Symmetry Analysis of Holes Localized on a Skyrmion in a Doped Antiferromagnet

TL;DR

This paper investigates how holes localize on Skyrmions in a doped antiferromagnet using effective field theory, revealing bound states with quantum numbers similar to hole pairs in high-temperature superconductors.

Contribution

It introduces a theoretical framework for understanding hole localization on Skyrmions and characterizes the quantum states, linking them to phenomena in high-temperature superconductivity.

Findings

Holes form bound states on Skyrmions with specific quantum numbers.

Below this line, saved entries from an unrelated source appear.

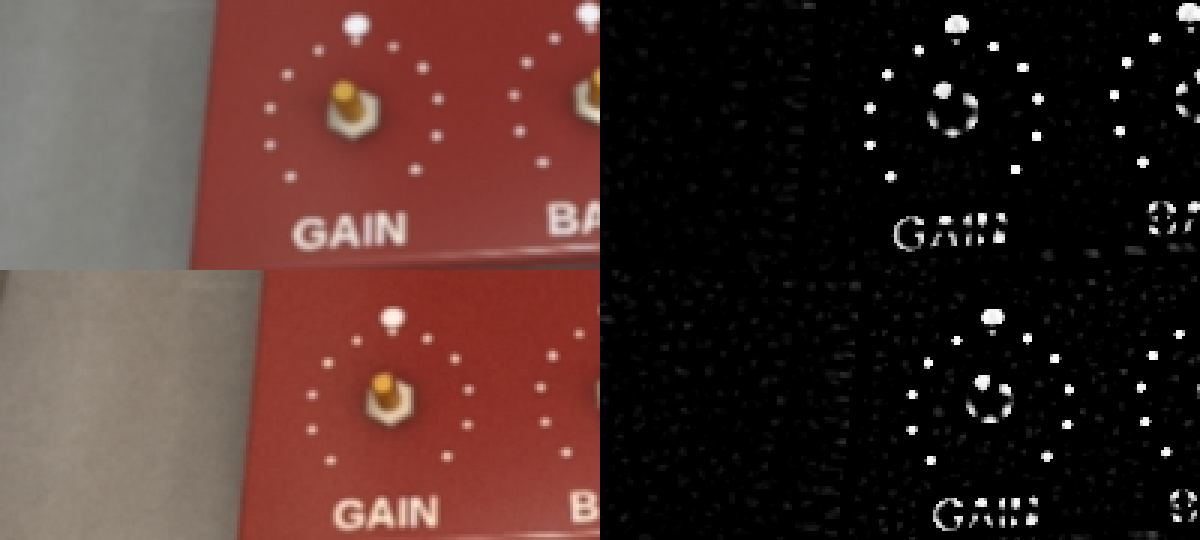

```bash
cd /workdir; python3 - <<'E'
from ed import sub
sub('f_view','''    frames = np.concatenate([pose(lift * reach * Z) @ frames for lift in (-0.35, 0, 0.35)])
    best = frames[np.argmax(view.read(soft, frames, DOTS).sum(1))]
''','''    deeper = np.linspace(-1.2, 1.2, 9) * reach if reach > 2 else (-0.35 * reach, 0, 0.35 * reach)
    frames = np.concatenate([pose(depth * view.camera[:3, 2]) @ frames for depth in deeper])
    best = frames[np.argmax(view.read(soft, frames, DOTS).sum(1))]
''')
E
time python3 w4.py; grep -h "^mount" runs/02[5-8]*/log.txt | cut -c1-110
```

Quantum numbers for p-wave states match those of magnon-mediated hole pairs.

Holes on Skyrmions can have s- or d-wave symmetry, relevant to superconductivity.

Abstract

We use the low-energy effective field theory for holes coupled to the staggered magnetization in order to investigate the localization of holes on a Skyrmion in a square lattice antiferromagnet. When two holes get localized on the same Skyrmion, they form a bound state. The quantum numbers of the bound state are determined by the quantization of the collective modes of the Skyrmion. Remarkably, for p-wave states the quantum numbers are the same as those of a hole-pair bound by one-magnon exchange. Two holes localized on a Skyrmion with winding number $n = 1$ or 2 may have s- or d-wave symmetry as well. Possible relations with preformed Cooper pairs of high-temperature superconductors are discussed.